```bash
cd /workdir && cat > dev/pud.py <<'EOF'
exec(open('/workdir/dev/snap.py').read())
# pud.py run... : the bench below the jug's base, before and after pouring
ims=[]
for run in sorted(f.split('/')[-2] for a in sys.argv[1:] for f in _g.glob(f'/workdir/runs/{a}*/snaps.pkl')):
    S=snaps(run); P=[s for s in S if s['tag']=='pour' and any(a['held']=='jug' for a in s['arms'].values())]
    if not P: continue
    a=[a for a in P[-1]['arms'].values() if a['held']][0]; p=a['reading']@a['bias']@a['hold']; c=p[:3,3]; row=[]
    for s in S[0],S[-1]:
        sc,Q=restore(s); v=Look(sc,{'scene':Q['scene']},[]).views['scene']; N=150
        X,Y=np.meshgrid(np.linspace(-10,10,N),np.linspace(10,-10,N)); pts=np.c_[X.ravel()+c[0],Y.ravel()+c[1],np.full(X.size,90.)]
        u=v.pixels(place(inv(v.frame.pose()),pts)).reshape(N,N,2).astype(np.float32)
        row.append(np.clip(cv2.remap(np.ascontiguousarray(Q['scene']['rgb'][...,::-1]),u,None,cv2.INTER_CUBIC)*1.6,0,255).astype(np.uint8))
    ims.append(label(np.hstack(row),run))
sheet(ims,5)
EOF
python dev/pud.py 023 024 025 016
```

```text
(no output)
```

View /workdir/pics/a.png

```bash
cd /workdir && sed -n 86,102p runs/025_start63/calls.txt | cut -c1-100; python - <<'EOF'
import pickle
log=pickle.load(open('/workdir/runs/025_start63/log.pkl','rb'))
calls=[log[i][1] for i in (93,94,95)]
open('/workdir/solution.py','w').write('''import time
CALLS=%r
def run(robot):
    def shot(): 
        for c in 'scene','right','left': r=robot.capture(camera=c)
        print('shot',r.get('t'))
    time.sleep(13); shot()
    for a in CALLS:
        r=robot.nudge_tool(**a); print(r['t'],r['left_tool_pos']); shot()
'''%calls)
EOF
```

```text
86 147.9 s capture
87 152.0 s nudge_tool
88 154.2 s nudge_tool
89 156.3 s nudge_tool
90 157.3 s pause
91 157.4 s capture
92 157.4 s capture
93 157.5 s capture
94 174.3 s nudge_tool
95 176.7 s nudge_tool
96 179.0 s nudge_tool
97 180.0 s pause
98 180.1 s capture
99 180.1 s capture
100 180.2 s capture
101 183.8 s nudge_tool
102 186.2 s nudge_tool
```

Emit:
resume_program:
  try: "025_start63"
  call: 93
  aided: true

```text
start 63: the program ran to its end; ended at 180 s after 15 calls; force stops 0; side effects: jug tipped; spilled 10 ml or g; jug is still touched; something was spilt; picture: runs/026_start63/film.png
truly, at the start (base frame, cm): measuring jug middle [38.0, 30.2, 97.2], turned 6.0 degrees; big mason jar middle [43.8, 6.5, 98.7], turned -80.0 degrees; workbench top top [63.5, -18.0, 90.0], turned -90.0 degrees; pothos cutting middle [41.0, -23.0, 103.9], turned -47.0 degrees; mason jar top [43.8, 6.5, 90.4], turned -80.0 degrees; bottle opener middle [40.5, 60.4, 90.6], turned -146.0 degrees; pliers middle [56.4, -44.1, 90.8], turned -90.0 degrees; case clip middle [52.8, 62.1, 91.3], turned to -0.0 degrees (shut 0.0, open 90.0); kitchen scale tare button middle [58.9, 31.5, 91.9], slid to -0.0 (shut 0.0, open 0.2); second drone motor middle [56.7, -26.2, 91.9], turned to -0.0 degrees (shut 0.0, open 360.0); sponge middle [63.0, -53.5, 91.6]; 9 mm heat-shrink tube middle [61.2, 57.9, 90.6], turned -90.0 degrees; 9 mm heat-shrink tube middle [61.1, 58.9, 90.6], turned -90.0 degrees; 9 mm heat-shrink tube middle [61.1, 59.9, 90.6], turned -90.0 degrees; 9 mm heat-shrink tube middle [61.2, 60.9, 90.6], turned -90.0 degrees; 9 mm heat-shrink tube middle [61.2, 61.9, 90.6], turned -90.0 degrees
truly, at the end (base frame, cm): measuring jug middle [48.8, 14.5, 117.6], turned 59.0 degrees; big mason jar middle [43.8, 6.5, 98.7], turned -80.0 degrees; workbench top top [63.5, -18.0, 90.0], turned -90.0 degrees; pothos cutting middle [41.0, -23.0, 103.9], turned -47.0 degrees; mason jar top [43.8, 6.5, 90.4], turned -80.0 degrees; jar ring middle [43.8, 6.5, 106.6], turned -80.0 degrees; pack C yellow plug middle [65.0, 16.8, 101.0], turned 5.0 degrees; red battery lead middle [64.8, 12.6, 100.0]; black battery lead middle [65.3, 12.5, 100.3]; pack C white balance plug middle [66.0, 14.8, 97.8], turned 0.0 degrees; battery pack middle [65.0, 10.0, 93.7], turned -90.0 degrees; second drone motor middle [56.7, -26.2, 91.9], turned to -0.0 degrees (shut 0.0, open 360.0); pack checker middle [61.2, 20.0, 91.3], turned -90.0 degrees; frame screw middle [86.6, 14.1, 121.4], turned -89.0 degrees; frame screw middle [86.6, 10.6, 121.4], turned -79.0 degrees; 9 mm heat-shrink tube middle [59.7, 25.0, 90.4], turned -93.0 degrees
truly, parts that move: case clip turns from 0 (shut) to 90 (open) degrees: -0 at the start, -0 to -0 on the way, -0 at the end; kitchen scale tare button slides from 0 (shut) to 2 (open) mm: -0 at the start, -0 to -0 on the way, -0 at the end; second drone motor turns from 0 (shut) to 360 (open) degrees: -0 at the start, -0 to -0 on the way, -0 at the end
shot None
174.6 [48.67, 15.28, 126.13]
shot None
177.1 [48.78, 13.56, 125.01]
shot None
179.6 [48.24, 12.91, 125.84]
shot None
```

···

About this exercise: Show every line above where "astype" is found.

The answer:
        u=v.pixels(place(inv(v.frame.pose()),pts)).reshape(N,N,2).astype(np.float32)
        row.append(np.clip(cv2.remap(np.ascontiguousarray(Q['scene']['rgb'][...,::-1]),u,None,cv2.INTER_CUBIC)*1.6,0,255).astype(np.uint8))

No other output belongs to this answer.